I made this as a Christmas present for my son and his girlfriend, at the time i did not realise it was crazy patchwork.

Vintage Household Needlework Tool

Esme’s mention of a tool for making netting that has passed down the generations reminded me of a recent acquisition of mine. My cousin has given me a “SPEEDWEVE” darner that belonged to my grandmother. My mother always said that if my father ever expected her to darn his socks (or if he grew a beard) she’d leave him, so that may be why it was her sister who first inherited the Speedweve. The consensus is that it was made in the 1940's (near where I lived when I was at college in Manchester in the 1970's) and I notice that one of these tools has been listed on the BBC A History of the World objects by Blue Town Heritage Centre (see http://www.bbc.co.uk/ahistoryoftheworld/objects/yEdSeY1tRQmDB9DZkLVt0Q which shows quite a good picture). Mine is similar, complete with box and instructions. I haven’t had a try yet; wondered whether it would be good for making woven squares (for patchwork?!).

Saturday, 28 August 2010

Embracing the Imperfect...

After three years of work and almost a quarter of a million stitches I've finally finished my needlepoint project. It's inspired by something I once saw in the V&A which sadly is no longer on display. I feel I've learnt an awful lot whilst I did this, about matching and contrasting colours as well as holding large pieces clean and secure whilst working on them over a long period of time. And I think it's been quite inspirational to my little niece who has loved holding and arranging the bobbins of cotton thread.

I started in the middle which in a way is a shame - I did all my learning about colour there and so the biggest mistakes are there. I learnt quickly not to unpick - the weave is just too small - so all the bits I got wrong are there in all their glory. And I think it was a mistake to use tent stitch, which brings me onto my next paragraph.
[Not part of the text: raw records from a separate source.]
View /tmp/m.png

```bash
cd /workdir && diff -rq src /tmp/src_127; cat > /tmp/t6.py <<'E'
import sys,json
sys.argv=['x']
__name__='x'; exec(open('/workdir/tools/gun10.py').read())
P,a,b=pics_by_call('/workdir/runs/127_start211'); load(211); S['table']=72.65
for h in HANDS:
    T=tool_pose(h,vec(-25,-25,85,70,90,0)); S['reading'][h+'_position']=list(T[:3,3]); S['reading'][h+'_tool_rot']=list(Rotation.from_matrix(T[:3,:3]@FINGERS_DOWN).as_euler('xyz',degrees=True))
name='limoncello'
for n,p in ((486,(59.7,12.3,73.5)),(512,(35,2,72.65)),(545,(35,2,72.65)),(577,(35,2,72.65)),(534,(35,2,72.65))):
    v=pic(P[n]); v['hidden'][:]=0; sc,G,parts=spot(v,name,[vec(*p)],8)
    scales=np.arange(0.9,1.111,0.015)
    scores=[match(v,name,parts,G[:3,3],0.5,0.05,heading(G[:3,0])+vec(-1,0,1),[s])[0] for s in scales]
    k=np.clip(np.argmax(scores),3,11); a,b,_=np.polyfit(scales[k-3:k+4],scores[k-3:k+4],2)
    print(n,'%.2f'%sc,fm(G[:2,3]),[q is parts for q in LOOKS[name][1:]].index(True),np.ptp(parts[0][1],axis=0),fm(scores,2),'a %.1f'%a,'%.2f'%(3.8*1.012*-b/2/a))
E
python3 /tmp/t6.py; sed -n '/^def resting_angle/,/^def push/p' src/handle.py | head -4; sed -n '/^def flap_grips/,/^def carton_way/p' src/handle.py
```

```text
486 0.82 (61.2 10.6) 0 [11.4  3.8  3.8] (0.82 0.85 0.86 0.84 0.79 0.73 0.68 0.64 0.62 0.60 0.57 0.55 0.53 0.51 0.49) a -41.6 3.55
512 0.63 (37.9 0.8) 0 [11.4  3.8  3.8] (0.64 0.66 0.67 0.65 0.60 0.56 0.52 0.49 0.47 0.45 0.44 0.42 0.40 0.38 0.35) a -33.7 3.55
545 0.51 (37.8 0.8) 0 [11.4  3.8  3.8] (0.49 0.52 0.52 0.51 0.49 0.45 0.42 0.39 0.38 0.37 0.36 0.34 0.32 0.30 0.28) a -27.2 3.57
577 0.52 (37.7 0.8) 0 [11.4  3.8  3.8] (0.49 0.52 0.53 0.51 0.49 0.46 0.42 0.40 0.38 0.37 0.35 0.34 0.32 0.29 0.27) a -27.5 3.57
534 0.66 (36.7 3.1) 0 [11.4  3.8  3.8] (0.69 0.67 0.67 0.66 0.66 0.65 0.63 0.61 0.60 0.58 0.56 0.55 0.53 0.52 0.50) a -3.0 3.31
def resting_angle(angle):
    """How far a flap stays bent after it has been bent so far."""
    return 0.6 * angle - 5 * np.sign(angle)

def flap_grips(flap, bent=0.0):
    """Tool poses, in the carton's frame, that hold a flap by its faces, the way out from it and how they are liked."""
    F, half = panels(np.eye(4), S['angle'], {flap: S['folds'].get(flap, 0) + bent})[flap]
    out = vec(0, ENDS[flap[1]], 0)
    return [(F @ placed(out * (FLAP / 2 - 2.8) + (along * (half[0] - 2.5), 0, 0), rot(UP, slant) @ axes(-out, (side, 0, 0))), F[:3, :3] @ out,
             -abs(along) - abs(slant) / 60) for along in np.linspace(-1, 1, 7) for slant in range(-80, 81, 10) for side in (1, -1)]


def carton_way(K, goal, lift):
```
The finished work is well out of 'true', so I've blocked it using the instructions in 'Crewel Embroidery' by Jane Rainbow. (There are alternative instructions at http://www.netcomuk.co.uk/~rtusler/stitching/blocking.html). It took two of us a fair bit of effort to pull the thing as square as I've shown it and nail it in place and it's still far from perfect. And I've discovered that the ostensibly 'fast' cottons (to 90 degrees) will bleed slightly at room temperature - luckily only into the ground. I'm not keen to do this again! So I've decided to embrace the imperfect and stop fretting. I have a nice piece of deep red silk that I'm going to use to mount it and the sides will just have to be slightly off true. I intend to use my newfound 'log cabin' skills to do this....

Monday, 23 August 2010

Encyclopedia of needlework

For those of you who have not heard of the Encyclopedia of Needlework by Thérèse de Dillmont, it is a fascinating insight into needlework techniques, covering stitching, crotchet, macrame and lots more. It can still teach a thing or two even though it was written in 1884. Now it is available on-line
http://encyclopediaofneedlework.com/




Saturday, 21 August 2010

Inaugural post


It's been a bit of a journey, this embroidery lark. Not only have I had my preconceptions and expectations of needlework pushed and pulled every which way over the last year but now I'm forced to embrace 21st century comms! Today I'm suffering from 'to-do' list paralysis: so much to do before September term starts (including a lot on my 'personal projects' list) that I can't decide where to start. So I've done what many a needlework enthusiast does: I've got a handlful of fabrics out and am contemplating them wistfully without wishing to cut.

Today I think I will try and crack on with 'log cabin' or 'cathedral windows'. I've found a couple of websites which take you through the techniques and are useful, and I've had a look on google images and can see it's OK not to use plain fabrics for the log cabin (I believe we call this 'pushing the boundaries'!)